前記組換え核酸が線状プラスミドである、請求項１１～１３のいずれか一項に記載の方法。
前記組換え核酸が、ＣＤ１６又は高親和性ＣＤ１６をコードする第２のセグメントをさらに含む、請求項１１～１４のいずれか一項に記載の方法。
前記組換え核酸が、キメラ抗原受容体をコードする第３のセグメントをさらに含む、請求項１１～１５のいずれか一項に記載の方法。
前記組換え核酸が、免疫刺激をもたらす、チェックポイント阻害を妨げるタンパク質、免疫抑制に関与するサイトカインに結合する／サイトカインを阻害するタンパク質、及び／又はＩＬ－１５受容体アルファ鎖をコードする第４のセグメントをさらに含む、請求項１１～１６のいずれか一項に記載の方法。
前記組換え核酸が、（ａ）遺伝子改変されたＮＫ細胞を外来性サイトカインから独立させるのに、及び（ｂ）遺伝子改変されたＮＫ細胞の近くの他の免疫コンピテント細胞の刺激／活性化を可能にするのに十分な量で、ｅｒＬＳＰ－ＩＬ－１５の発現を引き起こすのに十分な強度を有するプロモーターを含む、請求項１１～１７のいずれか一項に記載の方法。
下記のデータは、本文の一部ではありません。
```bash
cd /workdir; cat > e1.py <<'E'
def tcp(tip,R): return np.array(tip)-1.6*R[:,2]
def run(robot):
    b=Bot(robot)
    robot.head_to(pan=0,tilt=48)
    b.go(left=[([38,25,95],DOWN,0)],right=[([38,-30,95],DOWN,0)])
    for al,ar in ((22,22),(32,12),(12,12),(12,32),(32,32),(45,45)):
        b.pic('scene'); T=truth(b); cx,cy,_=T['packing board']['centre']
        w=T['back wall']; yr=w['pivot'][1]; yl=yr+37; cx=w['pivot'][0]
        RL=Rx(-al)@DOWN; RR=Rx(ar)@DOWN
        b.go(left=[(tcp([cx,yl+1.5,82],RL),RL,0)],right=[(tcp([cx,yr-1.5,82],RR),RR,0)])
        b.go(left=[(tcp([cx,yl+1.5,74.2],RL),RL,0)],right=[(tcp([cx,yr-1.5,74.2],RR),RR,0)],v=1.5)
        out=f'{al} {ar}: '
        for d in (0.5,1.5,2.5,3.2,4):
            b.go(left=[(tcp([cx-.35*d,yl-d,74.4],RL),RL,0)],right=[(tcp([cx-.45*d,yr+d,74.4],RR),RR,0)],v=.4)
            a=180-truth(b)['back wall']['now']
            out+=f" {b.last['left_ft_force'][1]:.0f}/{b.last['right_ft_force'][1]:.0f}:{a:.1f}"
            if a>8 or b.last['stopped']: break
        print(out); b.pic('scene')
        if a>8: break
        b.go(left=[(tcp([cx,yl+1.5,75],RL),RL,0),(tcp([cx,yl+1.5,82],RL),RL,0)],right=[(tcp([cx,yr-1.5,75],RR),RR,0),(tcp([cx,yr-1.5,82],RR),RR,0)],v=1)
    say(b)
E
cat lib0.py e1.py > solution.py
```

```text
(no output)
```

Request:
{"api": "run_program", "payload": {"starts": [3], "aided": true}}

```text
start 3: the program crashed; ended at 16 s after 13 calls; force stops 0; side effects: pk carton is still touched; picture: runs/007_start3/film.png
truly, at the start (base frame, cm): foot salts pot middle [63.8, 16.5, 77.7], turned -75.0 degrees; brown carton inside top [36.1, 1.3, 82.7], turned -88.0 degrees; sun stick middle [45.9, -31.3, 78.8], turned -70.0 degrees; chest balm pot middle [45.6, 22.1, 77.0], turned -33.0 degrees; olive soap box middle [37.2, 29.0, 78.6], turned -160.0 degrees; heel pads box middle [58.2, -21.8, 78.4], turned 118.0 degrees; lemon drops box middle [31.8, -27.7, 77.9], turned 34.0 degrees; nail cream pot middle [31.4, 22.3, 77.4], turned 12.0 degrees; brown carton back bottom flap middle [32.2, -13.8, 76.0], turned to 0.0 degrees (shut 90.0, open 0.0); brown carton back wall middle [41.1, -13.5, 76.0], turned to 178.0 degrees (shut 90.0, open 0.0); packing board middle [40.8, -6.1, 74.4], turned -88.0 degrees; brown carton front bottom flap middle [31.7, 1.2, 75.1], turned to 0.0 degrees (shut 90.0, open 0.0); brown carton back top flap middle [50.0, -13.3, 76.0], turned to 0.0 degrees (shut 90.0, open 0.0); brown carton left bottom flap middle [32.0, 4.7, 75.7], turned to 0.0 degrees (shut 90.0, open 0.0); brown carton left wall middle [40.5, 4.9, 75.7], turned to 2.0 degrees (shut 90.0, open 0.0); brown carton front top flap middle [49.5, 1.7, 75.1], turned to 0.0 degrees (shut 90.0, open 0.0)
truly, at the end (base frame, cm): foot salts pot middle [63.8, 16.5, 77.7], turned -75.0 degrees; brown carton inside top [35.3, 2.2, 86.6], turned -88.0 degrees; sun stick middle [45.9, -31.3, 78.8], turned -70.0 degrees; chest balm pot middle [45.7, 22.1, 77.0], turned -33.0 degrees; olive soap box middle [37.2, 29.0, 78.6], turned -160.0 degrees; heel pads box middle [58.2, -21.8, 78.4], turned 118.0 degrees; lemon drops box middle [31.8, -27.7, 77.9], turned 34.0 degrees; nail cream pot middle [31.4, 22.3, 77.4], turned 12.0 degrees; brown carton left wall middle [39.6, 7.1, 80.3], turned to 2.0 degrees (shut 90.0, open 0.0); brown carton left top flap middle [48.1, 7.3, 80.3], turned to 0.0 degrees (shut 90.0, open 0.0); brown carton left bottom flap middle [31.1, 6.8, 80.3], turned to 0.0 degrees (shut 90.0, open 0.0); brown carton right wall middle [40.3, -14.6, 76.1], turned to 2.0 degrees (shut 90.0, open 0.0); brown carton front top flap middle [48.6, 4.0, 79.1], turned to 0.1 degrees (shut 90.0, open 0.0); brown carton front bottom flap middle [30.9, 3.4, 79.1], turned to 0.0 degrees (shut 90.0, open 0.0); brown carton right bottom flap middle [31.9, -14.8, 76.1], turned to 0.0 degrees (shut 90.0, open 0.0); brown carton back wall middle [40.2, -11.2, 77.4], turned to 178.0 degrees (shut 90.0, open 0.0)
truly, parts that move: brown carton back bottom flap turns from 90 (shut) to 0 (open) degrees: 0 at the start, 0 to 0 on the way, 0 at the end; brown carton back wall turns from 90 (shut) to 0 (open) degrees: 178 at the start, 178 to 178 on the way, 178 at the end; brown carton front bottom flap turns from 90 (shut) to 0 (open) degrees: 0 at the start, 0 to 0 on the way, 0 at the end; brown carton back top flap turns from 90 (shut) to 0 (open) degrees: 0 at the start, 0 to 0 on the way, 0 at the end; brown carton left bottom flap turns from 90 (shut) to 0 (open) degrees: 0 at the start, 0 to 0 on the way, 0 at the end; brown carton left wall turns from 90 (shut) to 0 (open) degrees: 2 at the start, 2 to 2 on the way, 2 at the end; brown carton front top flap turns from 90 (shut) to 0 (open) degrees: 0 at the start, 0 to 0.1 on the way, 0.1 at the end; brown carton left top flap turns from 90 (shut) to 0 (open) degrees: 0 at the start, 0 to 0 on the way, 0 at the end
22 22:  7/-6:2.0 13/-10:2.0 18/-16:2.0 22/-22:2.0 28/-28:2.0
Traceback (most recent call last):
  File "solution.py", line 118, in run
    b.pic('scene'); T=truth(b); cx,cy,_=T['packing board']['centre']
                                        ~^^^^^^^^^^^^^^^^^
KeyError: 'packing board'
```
前記ｅｒＬＳＰ－ＩＬ－１５におけるＩＬ－１５部分が、コドン最適化ヒトＩＬ－１５配列を含む、請求項１１～１８のいずれか一項に記載の方法。
ＣＤ１６を介して前記遺伝子改変されたＮＫ細胞につながれた抗体をさらに含む、請求項１１～１９のいずれか一項に記載の方法。
請求項１～１０のいずれか一項に記載の遺伝子改変ＮＫ細胞と組み合わせた薬学的に許容され得るキャリアを含む医薬組成物。
患者への注入のために製剤化された、請求項２１に記載の医薬組成物。
投与単位当たり少なくとも１×１０^９細胞を含む、請求項２１に記載の医薬組成物。
癌の治療のための、請求項１～１０のいずれか一項に記載の遺伝子改変されたＮＫ細胞を含んでなる医薬組成物。
前記治療が、ＴＭＥに侵入する薬物の投与、免疫抑制を低下させる薬物の投与、免疫コンピテント細胞を刺激する薬物の投与、癌ワクチン組成物の投与、及び／又は免疫応答の維持を助け且つ記憶細胞の発達を促進する薬物の投与をさらに含む、請求項２４に記載の医薬組成物。